Decade of financial statements for Donald Trump can’t be relied upon, claims Mazars

Accounting firm pledges not to do any new work for Trump Organization

Former US president Donald Trump: widely expected to again seek the nomination in the next presidential election. Photograph:  Meridith Kohut/The New York Times
Former US president Donald Trump: widely expected to again seek the nomination in the next presidential election. Photograph: Meridith Kohut/The New York Times

The Trump Organization's accounting firm said a decade of financial statements for Donald Trump can't be relied upon and that it won't do any new work for the company, a development New York attorney general Letitia James said showed the urgency of her civil fraud investigation.

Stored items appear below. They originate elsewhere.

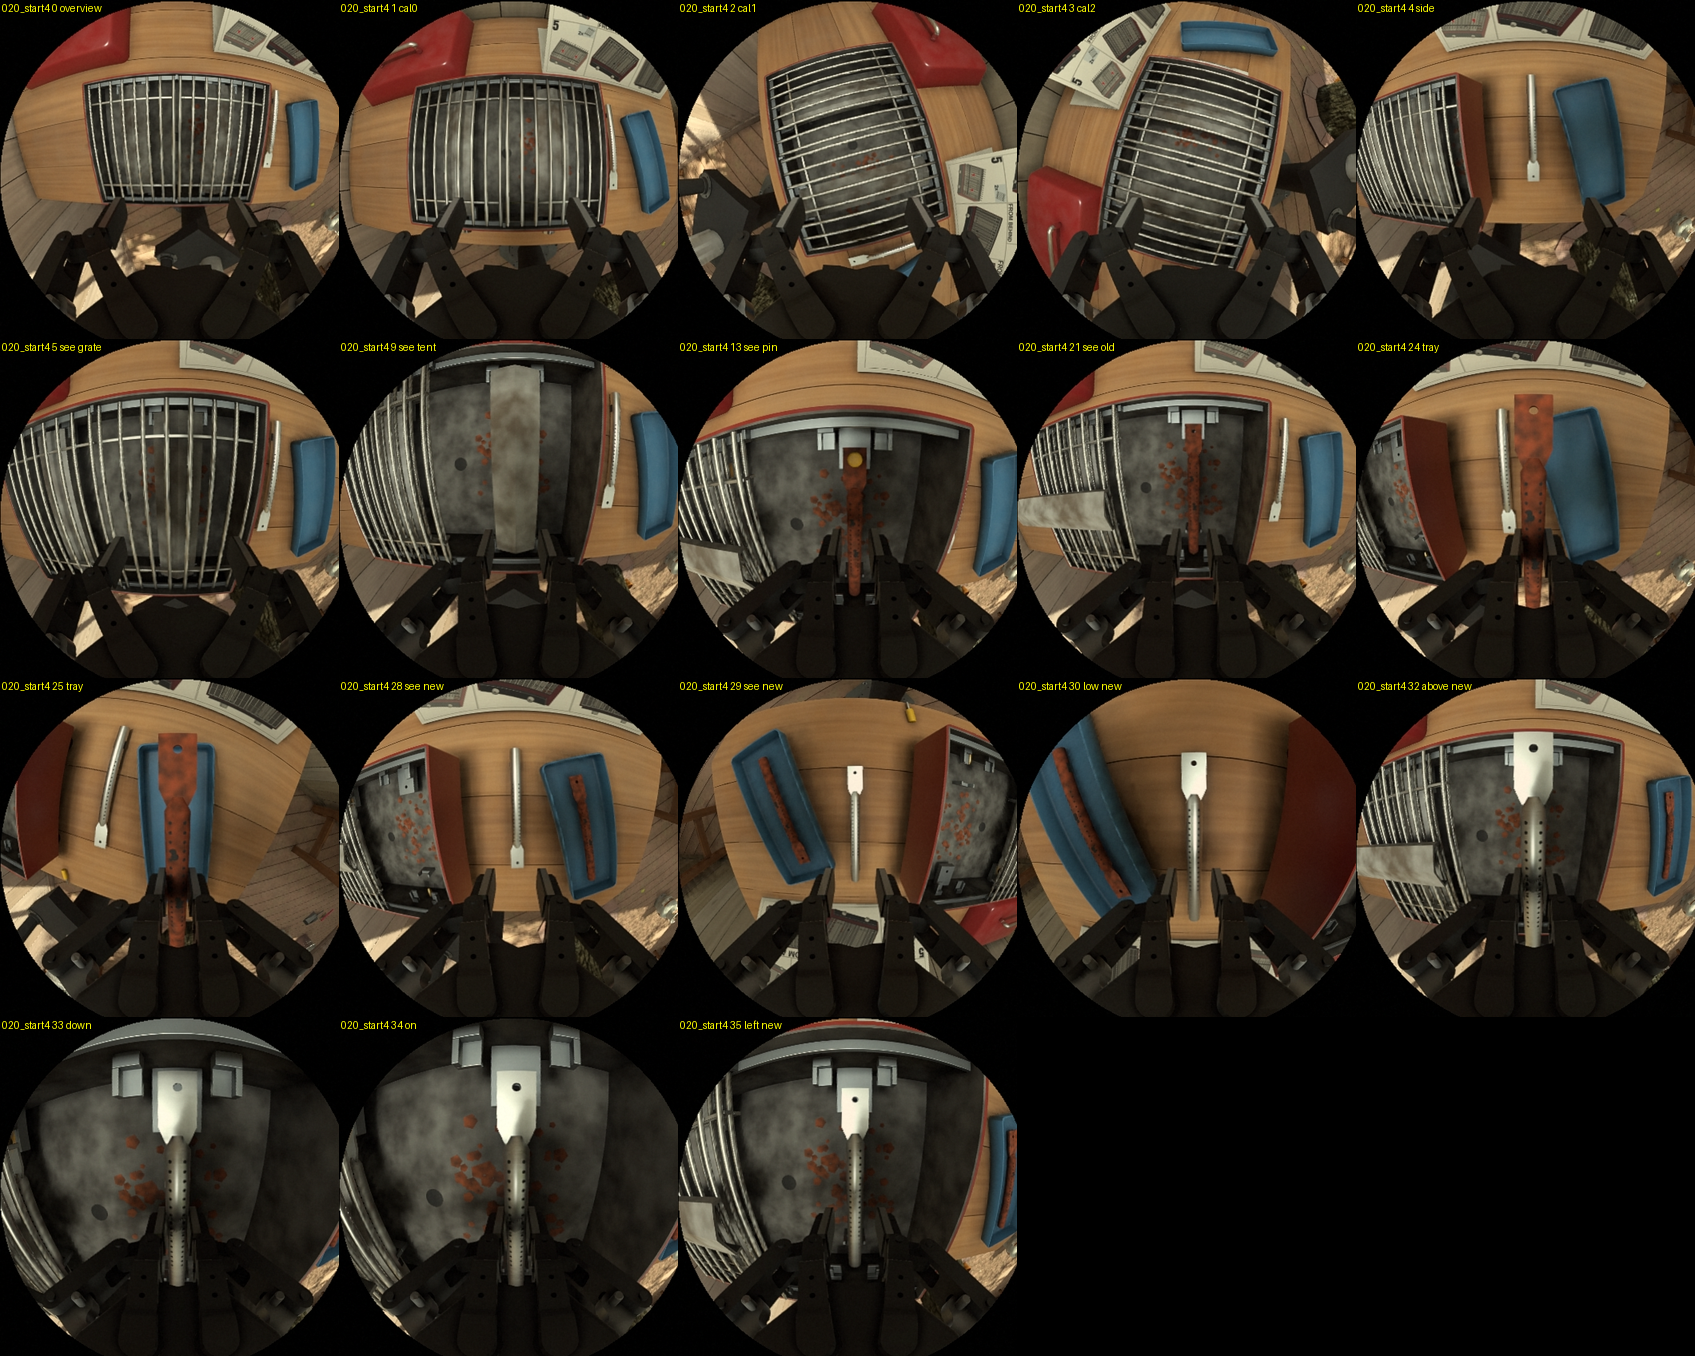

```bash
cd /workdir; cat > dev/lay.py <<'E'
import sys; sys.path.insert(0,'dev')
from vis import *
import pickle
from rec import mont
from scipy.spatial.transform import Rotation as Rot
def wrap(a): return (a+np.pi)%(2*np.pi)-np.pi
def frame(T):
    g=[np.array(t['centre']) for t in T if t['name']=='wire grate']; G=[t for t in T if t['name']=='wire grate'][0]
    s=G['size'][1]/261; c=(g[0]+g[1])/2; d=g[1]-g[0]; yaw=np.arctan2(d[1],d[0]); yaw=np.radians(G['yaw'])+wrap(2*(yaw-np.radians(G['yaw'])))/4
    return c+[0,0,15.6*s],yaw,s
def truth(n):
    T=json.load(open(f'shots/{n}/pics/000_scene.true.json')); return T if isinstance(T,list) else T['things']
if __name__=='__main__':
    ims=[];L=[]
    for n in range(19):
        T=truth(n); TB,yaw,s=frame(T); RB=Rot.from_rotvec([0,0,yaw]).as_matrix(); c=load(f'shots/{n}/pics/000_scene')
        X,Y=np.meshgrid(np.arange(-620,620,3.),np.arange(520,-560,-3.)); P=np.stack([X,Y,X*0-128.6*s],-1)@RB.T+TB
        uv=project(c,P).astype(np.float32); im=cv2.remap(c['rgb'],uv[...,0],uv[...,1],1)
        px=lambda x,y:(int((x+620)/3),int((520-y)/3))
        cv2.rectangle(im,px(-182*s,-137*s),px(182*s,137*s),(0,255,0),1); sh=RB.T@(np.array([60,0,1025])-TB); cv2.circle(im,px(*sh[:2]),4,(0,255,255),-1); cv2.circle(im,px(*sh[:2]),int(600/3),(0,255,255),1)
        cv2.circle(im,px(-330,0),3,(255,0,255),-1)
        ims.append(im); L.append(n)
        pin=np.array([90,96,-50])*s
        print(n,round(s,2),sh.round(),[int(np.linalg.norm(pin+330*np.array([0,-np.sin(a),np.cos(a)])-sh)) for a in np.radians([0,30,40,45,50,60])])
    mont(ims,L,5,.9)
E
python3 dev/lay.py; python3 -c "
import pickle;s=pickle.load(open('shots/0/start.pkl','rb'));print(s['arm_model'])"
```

The firm, Mazars, notified Alan Garten, the chief lawyer for the Trump Organization, of its decision last week in a letter, which James included in a court filing on Monday urging a judge to order Trump to comply with her subpoena and document requests.

The state is investigating what it says was a pattern of potential fraud involving the manipulation of valuations of key Trump properties. The probe by James, a Democrat, is one of several by law enforcement into Trump's businesses, including a criminal investigation by the Manhattan district attorney.

Lawyers for Trump, who is widely expected to again seek the nomination in the next presidential election, have long accused James of targeting him for political purposes.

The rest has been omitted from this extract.